Targeting Inflammation in Cancer Prevention and Therapy

Abstract

Inflammation is associated with the development and malignant progression of most cancers. As most of the cell types involved in cancer-associated inflammation are genetically stable and thus are not subjected to rapid emergence of drug resistance, the targeting of inflammation represents an attractive strategy both for cancer prevention and for cancer therapy. Tumor-extrinsic inflammation is caused by many factors, including bacterial and viral infections, autoimmune diseases, obesity, tobacco smoking, asbestos exposure, and excessive alcohol consumption, all of which increase cancer risk and stimulate malignant progression. In contrast, cancer-intrinsic or cancer-elicited inflammation can be triggered by cancer-initiating mutations and can contribute to malignant progression through the recruitment and activation of inflammatory cells. Both extrinsic and intrinsic inflammation can result in immunosuppression, thereby providing a preferred background for tumor development. In clinical trials, lifestyle modifications including healthy diet, exercise, alcohol, and smoking cessation have proven effective in ameliorating inflammation and reducing the risk of cancer-related deaths. In addition, consumption of certain anti-inflammatory drugs, including aspirin, can significantly reduce cancer risk, suggesting that common nonsteroidal anti-inflammatory drugs (NSAID) and more specific COX2 inhibitors can be used in cancer prevention. In addition to being examined for their preventative potential, both NSAIDs and more potent anti-inflammatory antibody-based drugs need to be tested for their ability to augment the efficacy of more conventional therapeutic approaches on the basis of tumor resection, radiation, and cytotoxic chemicals. Cancer Prev Res; 9(12); 895-905. ©2016 AACR.

Figure 1. Mechanisms linking obesity, inflammation and cancer

In obesity, enlarged adipocytes secrete pro-inflammatory adipokines such as leptin, TNF-α, CCl-2 and IL-6 and localy induce an M1 macrophage phenotype. In addition to macrophages mast- and T-cells infiltrate adipose tissue in obesity and aggravate an inflammatory state. The adipose tissue-derived inflammatory mediators also exert their effects systemically and may activate inflammatory pathways such as NF-kB and STAT3 pathway in pre malignant and malignant cells and promote a microenvironment favorable for tumorigenesis.

Figure 2. Inflammation in ALD

Alcohol consumption increases gut permeability and facilitates translocation of bacteria-derived LPS from the gut to the liver. LPS activates TLR4-TRIF/IRF-3 pathway in Kupffer cells, which results in increased proinflammatory cytokine production subsequently leading to hepatocyte damage.

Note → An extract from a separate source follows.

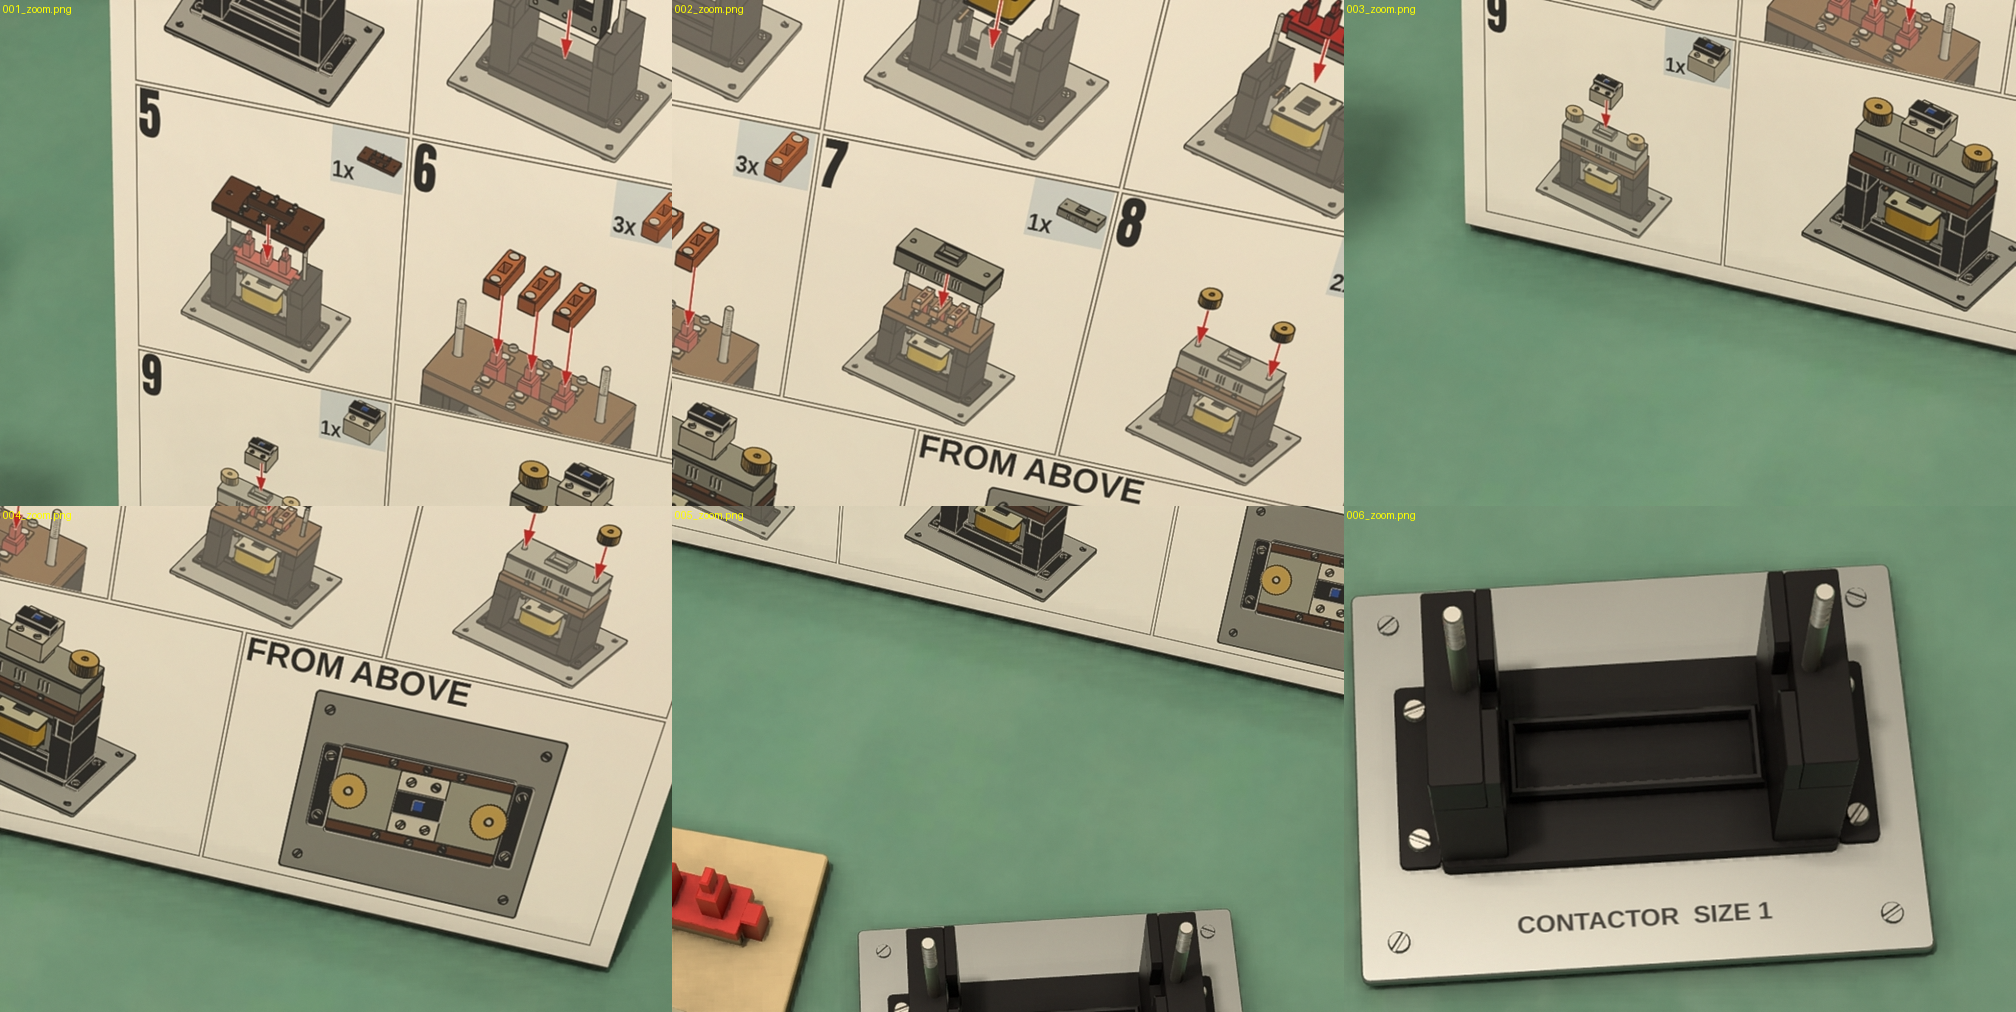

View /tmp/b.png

Alcohol consumption also activates complement C3 and C5, which bind to the receptors on Kupffer cells and increase their TNF-α production, which leads to activation of NF-kB and other inflammatory pathways in hepatocytes and hepatocyte injury. In response to pro-inflammatory stimuli hepatocytes secrete chemokines to attract more inflammatory cells.

Figure 3. Targeting STAT3 pro-inflammatory pathway

Schematic representation of the major targetable events during STAT3 activation, and the corresponding compounds with cancer-preventive properties.